Wichtig an dieser Erklärung ist ihre inhaltliche Nähe zur OAU‑Resolution, insofern dies als Beleg dafür gelten kann, daß es bereits eine geistige und politische Kontinuität für einen erweiterten Flüchtlingsbegriff gibt und eine prinzipielle Übertragbarkeit auf eine andere Region mit anderen politischen Gegebenheiten durchaus möglich ist. Dies wäre bereits neben dem, was im Vorfeld der Erklärung des Europäischen Parlaments formuliert wurde, eine wichtige Voraussetzung für eine weltweite bzw. UN‑weite Übernahme. Davon abgesehen ist mit Cartagena erneut eine Erweiterung des Flüchtlingsbegriffs vorgenommen worden, insofern anerkannt wird, daß schwere Verletzungen der Menschenrechte auch einen Flüchtlingsstatus begründen können.

6. Genf

Das Exekutivkomitee von UNHCR verabschiedete auf seiner 36. Sitzung eine Resolution zum Flüchtlingsproblem in Lateinamerika und zur Erklärung von Cartagena, die als ein regionaler Ansatz für die Lösung begrenzter Flüchtlingsströme begrüßt wurde.

Auch die Parlamentarische Versammlung des Europarates hat in einer Entschließung zur „Migration und zu Flüchtlingsbewegungen in Lateinamerika" vom 8. 5. 1987 „die Bedeutung der Prinzipien und Empfehlungen in der Erklärung von Cartagena aus dem Jahre 1984 zur Lösung der Flüchtlingsprobleme in Lateinamerika" betont.

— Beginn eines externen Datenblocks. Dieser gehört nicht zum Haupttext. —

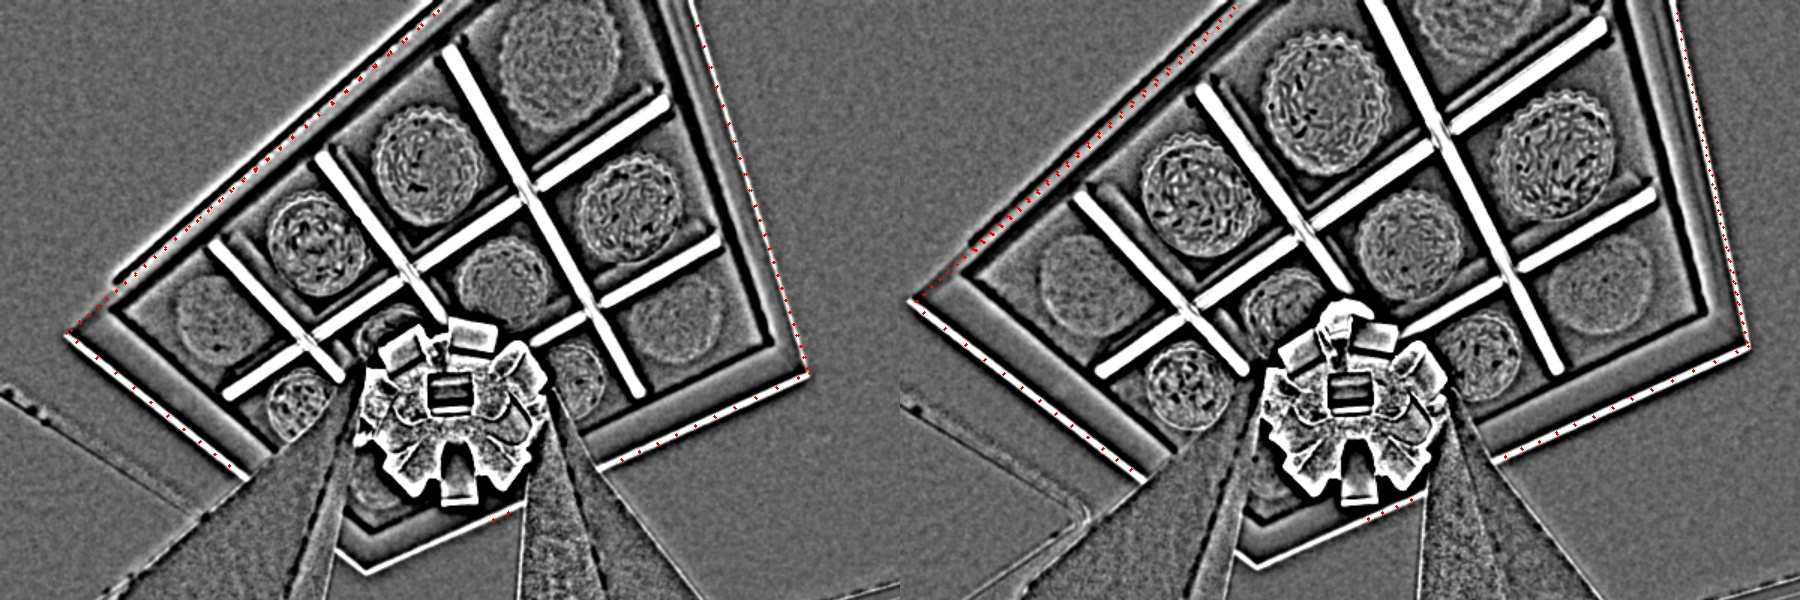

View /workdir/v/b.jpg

In beiden Fällen ist erkennbar, daß man noch sehr bemüht ist, Cartagena zwar in seiner grundsätzlichen Bedeutung zu erkennen und zu werten, daß aber gleichzeitig der Versuch unternommen wird, Cartagena zu „regionalisieren". Dies dürfte, wie die Entwicklung lehrt und die weltweiten Erfordernisse belegen, ein letztlich untauglicher Versuch sein, an einer neuen, universal gültigen Definition vorbeizukommen.

7. Flörsheim und Genf

Flörsheim liegt offensichtlich näher bei Cartagena als Genf!